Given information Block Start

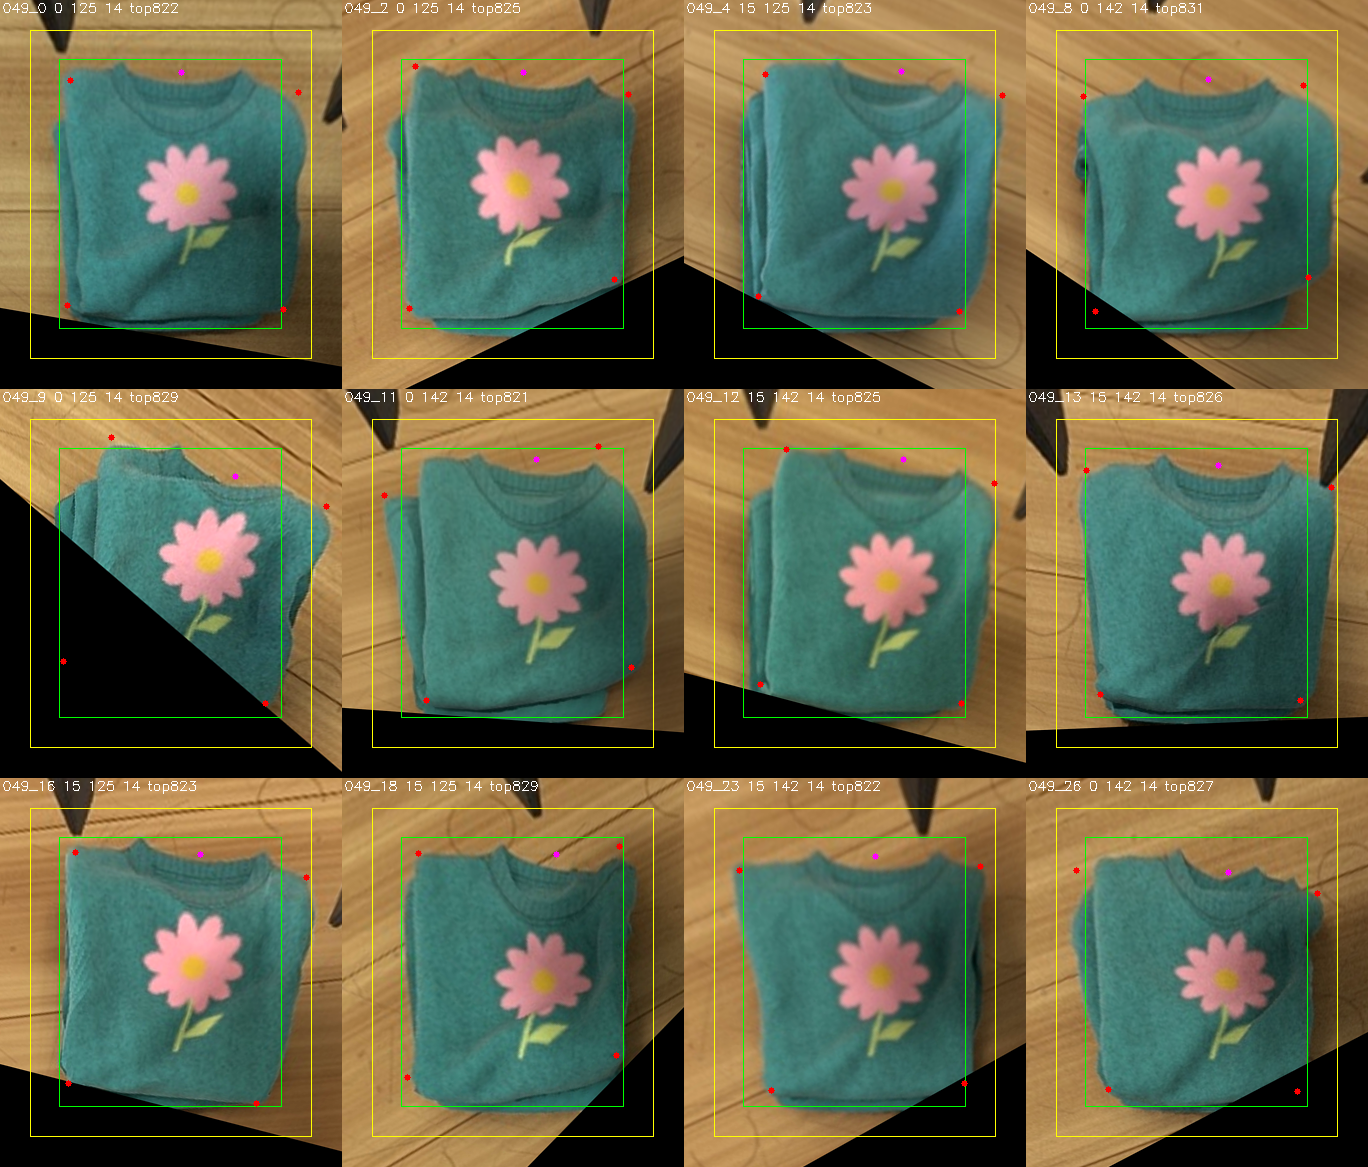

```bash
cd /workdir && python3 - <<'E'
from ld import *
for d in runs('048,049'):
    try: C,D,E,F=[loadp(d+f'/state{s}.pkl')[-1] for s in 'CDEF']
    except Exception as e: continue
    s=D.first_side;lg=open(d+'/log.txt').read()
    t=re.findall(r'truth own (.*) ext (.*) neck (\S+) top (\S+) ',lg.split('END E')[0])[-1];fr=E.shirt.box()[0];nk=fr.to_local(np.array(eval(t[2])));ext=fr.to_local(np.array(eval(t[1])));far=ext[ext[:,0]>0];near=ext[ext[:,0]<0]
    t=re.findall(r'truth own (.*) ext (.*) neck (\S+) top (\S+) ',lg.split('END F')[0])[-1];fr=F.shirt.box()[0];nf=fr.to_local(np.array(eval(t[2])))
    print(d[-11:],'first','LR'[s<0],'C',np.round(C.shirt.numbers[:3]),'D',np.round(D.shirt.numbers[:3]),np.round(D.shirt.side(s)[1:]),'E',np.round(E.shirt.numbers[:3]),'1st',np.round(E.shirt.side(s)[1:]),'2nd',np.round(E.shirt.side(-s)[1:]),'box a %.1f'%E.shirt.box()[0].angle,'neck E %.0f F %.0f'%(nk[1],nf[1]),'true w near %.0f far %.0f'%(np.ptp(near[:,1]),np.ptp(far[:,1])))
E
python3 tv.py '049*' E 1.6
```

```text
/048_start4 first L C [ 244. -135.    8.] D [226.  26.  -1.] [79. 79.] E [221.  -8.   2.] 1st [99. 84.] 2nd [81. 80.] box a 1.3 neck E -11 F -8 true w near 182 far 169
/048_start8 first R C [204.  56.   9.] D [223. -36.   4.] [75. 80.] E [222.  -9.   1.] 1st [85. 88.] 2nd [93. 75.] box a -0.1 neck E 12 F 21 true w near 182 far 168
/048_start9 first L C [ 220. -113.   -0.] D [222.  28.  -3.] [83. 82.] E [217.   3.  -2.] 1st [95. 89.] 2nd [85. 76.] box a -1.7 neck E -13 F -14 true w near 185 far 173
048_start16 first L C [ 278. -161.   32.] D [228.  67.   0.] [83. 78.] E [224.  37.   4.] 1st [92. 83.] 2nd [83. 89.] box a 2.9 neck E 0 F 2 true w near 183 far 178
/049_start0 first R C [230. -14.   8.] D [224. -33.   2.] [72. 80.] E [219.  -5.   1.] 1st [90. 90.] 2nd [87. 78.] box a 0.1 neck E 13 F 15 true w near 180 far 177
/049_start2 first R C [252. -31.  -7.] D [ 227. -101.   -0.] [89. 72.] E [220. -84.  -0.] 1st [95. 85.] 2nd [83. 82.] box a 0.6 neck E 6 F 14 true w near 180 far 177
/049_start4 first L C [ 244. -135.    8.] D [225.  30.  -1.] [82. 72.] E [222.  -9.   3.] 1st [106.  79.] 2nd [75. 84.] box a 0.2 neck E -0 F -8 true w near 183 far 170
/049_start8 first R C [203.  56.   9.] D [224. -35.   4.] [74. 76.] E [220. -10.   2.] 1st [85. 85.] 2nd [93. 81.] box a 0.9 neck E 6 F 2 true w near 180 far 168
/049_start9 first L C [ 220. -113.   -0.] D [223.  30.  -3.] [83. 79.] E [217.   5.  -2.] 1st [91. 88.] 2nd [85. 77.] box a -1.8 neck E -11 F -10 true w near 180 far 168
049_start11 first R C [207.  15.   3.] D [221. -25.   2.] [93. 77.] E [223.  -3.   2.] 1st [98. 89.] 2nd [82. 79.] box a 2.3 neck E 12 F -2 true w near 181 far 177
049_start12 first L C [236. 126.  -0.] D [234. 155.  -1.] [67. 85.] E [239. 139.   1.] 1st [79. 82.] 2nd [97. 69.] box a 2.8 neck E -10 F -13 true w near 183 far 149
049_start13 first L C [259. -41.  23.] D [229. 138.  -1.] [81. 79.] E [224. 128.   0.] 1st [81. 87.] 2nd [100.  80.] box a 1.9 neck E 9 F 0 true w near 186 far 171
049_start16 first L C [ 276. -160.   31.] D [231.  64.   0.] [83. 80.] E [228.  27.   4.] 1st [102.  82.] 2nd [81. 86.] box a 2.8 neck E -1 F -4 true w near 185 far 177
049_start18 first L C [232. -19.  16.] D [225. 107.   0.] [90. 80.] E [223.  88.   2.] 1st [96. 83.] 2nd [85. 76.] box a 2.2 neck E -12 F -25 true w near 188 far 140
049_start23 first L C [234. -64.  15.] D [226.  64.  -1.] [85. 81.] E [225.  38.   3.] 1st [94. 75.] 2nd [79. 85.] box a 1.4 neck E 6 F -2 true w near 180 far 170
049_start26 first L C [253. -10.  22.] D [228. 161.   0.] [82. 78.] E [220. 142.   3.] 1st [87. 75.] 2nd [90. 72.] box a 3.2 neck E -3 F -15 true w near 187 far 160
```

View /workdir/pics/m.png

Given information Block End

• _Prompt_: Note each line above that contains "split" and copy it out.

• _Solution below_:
    t=re.findall(r'truth own (.*) ext (.*) neck (\S+) top (\S+) ',lg.split('END E')[0])[-1];fr=E.shirt.box()[0];nk=fr.to_local(np.array(eval(t[2])));ext=fr.to_local(np.array(eval(t[1])));far=ext[ext[:,0]>0];near=ext[ext[:,0]<0]
    t=re.findall(r'truth own (.*) ext (.*) neck (\S+) top (\S+) ',lg.split('END F')[0])[-1];fr=F.shirt.box()[0];nf=fr.to_local(np.array(eval(t[2])))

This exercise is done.